# Unfamiliar algebra within L'Hopital

1. Mar 12, 2012

### LearninDaMath

1. The problem statement, all variables and given/known data

$\stackrel{lim}{x\rightarrow}0^{+}$ ($e^{2x}-1)^{x}$

At the step of dividing by e^x, how does that algebra work?

2. Mar 12, 2012

### stripes

e^(2x) was factored out from the denominator. In the step right before the blue box, we can factor out e^(2x) from (e^(2x) - 1) so we have [e^(2x)](1 - (1/e^(2x))) = [e^(2x)](1 - e^(-2x)):

$\frac{e^{2x}}{e^{2x} - 1} = \frac{e^{2x}}{e^{2x}(1 - \frac{1}{e^{2x}})} = \frac{1}{1 - e^{-2x}}$.

3. Mar 12, 2012

### LearninDaMath

Thanks stripes, appreciate the illustration with the latex reference as well.

I suppose that the reason for factoring out and cancelling away e^2x from this rational function is to avoid having to do an unnecessary product rule (and or chain rule) when applying L'hopitals for the second time. Would this be right?
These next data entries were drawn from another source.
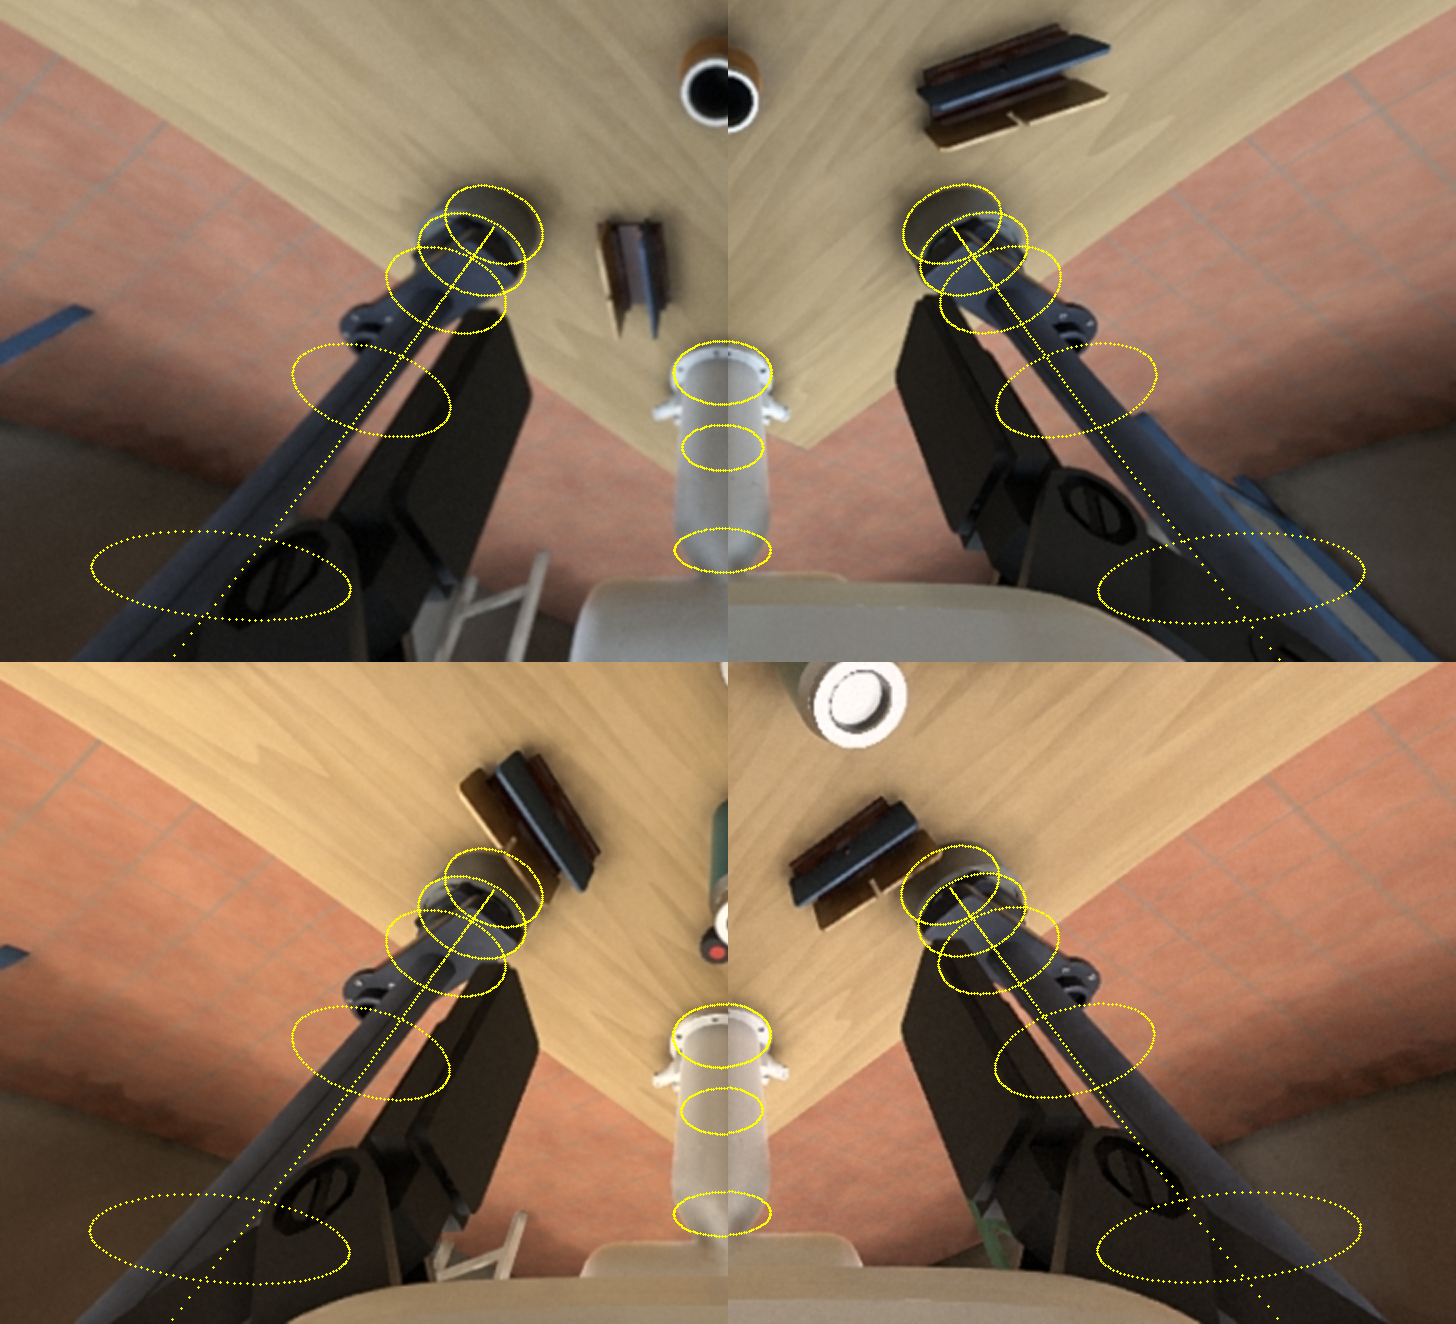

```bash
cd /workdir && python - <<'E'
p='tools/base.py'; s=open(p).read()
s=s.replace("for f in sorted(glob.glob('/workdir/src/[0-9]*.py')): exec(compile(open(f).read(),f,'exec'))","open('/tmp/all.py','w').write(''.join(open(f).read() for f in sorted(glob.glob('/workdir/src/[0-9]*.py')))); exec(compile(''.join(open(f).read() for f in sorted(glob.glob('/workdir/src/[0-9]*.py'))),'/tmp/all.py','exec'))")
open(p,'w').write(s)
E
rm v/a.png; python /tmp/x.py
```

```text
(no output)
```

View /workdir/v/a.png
For future problems similar to this one, what should I be thinking when doing these problems so as to notice when something can be factored out in order to make the next steps easier? Should I just look for similar terms in the numerator and denominator, and if there are, just go ahead and cancel them away before proceeding to any next steps?

Last edited: Mar 12, 2012
4. Mar 12, 2012

### stripes

Yes, doing this eliminates the need for the chain rule in the numerator, so by cancelling the e^(2x), we are simplifying the numerator, and completely eliminating the denominator (i.e., turning the denominator to 1), and thereby making the entire expressing non-indeterminate form.

The best thing to do is to try to turn the expression into a rational one (a ratio of two expressions), and then trying to simplify the numerator if necessary. Sometimes you will be able to take the derivative of the top and bottom easily, but when you cannot, then try to manipulate the expression a little bit in your favor. Look for similar terms, anything that can lead to an expression that is easier to work with.

Unfortunately, depending on the problem, this might be easier said than done. But perseverance is key!

5. Mar 12, 2012

### LearninDaMath

Thanks, appreciate your help and advice. I will continue to persevere.